CHAPTER XI
THE STRIKE
A week had passed, and Geordie Sinclair and his boy, or at least all that could be gathered up of them, had been laid to rest.
Nellie was very ill, and was now in bed. The reaction had been too much for her. But, as Jenny Maitland had said: "She's never cried yet, an' it would hae been better gin she had. She jist looked at ye wi' her big black e'en sae vexed-like and faraway lookin', an' never spoke hardly. When they carried out the coffins, she sprang up gin she wad follow them, but was putten back to bed again. It was heart-vexin' to look at her."
Robert suffered, too. The sympathy of everyone went out to him. At night when he went to bed the whole scene was reënacted before him in all its horror. Those tense moments of tragedy had so powerfully impressed his boyish mind that he could never forget them.
At the end of the week Andrew Marshall visited them to talk over matters. A collection had been made at the pay-office by the men employed at the pit, and a beautiful wreath purchased and placed upon the grave. A substantial balance had been handed over to Mrs. Sinclair, and this defrayed the expenses of the funeral. After Andrew had spoken of various things, he broke on to the object of his errand that night.
"I hae been thinkin', Nellie," he began nervously, "that I could tak' Rob in wi' me. Ye see, I ha'e no callans o' my ain, and I ha'e aye to get yin to draw off me. So, gin ye're agreeable, I could tak' Rob, an' I'll be guid to him. He can come an' be my neighbor, an' as he'll hae to get work in ony case, he micht as weel work wi' me as wi' ony ither body. Forby I'll maybe be able to pay him mair than plenty ithers could pay him, an' that is efter a' the point to be maist considered. What do ye think?"

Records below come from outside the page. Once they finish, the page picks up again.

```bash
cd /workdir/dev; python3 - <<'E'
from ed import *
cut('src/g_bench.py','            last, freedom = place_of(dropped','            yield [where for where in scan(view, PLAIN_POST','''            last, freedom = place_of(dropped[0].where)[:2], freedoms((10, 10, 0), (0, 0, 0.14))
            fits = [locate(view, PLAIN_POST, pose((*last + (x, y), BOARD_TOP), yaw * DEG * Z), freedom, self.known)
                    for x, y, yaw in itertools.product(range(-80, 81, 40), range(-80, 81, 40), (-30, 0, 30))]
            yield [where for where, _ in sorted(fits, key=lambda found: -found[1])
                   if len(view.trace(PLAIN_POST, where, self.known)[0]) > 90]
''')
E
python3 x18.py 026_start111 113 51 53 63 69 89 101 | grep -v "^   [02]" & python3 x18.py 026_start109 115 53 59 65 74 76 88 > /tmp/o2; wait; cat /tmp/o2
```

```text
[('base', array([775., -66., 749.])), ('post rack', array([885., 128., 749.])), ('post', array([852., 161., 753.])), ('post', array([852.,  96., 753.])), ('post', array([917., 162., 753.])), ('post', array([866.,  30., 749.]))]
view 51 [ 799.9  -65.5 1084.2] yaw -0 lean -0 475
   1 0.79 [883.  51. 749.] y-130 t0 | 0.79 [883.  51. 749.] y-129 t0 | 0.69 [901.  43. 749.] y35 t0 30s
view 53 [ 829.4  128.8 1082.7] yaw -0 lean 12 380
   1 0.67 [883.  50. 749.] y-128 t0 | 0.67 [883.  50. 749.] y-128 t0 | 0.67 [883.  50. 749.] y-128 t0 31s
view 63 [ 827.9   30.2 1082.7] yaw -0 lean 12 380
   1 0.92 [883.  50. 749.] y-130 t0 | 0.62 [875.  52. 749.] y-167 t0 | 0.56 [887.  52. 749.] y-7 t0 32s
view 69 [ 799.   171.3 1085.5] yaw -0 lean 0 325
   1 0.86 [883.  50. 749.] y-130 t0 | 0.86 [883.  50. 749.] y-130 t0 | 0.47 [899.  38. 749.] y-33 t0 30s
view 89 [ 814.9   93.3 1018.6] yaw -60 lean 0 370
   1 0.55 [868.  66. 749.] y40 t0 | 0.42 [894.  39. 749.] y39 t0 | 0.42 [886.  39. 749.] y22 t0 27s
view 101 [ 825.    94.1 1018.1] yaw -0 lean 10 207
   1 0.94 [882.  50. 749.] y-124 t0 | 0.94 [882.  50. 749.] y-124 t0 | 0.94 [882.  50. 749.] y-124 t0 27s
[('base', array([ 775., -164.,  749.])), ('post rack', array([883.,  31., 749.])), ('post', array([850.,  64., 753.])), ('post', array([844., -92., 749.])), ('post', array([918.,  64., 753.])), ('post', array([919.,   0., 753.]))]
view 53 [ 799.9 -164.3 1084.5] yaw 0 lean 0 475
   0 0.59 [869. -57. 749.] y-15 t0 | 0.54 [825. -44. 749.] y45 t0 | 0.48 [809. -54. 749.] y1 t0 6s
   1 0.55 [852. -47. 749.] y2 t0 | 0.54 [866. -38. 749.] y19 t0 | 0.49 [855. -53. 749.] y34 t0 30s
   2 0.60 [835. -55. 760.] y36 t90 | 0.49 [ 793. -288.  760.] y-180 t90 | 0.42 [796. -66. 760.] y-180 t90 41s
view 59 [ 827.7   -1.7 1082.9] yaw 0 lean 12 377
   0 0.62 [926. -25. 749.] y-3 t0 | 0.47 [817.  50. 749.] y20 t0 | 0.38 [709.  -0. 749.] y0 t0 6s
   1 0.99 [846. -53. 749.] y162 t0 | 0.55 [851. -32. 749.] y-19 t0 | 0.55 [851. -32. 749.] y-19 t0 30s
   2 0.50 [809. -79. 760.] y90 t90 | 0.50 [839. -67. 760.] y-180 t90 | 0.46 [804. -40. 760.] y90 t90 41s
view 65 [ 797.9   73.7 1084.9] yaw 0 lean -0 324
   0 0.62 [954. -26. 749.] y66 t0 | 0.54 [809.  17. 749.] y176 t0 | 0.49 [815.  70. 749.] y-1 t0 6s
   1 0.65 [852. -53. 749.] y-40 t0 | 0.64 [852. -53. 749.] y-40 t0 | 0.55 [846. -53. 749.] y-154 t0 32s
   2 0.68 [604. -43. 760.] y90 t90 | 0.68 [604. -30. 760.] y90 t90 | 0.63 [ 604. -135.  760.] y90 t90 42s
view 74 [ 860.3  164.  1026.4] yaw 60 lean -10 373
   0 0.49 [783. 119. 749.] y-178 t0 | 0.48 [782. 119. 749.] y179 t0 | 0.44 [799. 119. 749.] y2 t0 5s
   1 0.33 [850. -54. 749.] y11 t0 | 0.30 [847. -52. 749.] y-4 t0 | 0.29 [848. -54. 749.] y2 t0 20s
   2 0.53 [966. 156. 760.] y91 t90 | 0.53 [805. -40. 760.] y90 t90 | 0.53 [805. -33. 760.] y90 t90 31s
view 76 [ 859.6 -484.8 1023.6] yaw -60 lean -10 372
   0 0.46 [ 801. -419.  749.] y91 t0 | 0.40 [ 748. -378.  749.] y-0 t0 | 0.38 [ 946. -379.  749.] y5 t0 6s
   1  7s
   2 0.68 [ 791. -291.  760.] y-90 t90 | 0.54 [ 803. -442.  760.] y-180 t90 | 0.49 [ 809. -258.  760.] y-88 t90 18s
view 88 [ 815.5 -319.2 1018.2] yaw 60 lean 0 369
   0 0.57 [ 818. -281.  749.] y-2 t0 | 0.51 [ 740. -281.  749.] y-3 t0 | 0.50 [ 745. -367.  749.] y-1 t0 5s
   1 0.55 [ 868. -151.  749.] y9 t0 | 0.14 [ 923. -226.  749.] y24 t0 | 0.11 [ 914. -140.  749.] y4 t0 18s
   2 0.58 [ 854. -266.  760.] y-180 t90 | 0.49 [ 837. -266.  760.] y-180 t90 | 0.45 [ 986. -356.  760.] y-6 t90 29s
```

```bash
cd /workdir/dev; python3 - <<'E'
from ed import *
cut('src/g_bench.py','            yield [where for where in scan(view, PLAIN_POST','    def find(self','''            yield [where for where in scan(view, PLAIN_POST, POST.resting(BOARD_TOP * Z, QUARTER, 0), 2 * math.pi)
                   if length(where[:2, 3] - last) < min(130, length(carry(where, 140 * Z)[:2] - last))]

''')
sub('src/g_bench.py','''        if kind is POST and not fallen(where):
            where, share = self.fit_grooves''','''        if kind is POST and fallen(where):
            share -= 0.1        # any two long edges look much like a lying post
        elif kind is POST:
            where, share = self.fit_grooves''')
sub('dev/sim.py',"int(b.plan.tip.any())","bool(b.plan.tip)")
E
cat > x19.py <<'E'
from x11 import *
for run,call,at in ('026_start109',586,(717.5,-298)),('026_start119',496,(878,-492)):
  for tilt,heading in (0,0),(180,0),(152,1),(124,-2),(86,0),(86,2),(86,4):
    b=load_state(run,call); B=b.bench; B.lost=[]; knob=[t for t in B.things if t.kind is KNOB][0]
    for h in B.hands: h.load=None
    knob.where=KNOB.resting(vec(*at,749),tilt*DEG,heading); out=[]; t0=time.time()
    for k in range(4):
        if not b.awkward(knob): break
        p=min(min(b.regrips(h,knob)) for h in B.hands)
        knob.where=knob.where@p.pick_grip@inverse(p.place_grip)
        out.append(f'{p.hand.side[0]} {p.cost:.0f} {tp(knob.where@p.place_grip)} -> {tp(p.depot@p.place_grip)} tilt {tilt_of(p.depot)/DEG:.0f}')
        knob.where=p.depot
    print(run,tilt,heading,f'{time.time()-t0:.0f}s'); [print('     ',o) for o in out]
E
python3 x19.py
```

But Mrs. Sinclair could not think; she merely indicated to him that he might please himself and make his own arrangements with the boy, which Andrew did, and Robert went to work with him the following week. He was a mass of nerves and was horribly afraid—indeed, this fear never left him for years—but, young as he was, he recognized his responsibility, to his mother and the rest of the family. He was now its head, and had to shoulder the burden of providing for it, and so his will drove him to work in the pit, when his soul revolted at the very thought of it. Always the horror of the tragedy was with him, down to its smallest detail; and sometimes, even at work, when his mind wandered for a moment from his immediate task, he would start up in terror, almost crying out again as he had done on the day of the accident.
Andrew kept his word and was good to the boy now in his care. Indeed, he took, as some said, more care of the boy than if Robert had been his own, for he tried to save him from every little detail that might remind him of the accident.
"That's yours, Robin," he said, when pay-day came, as he handed to the boy the half of the pay earned.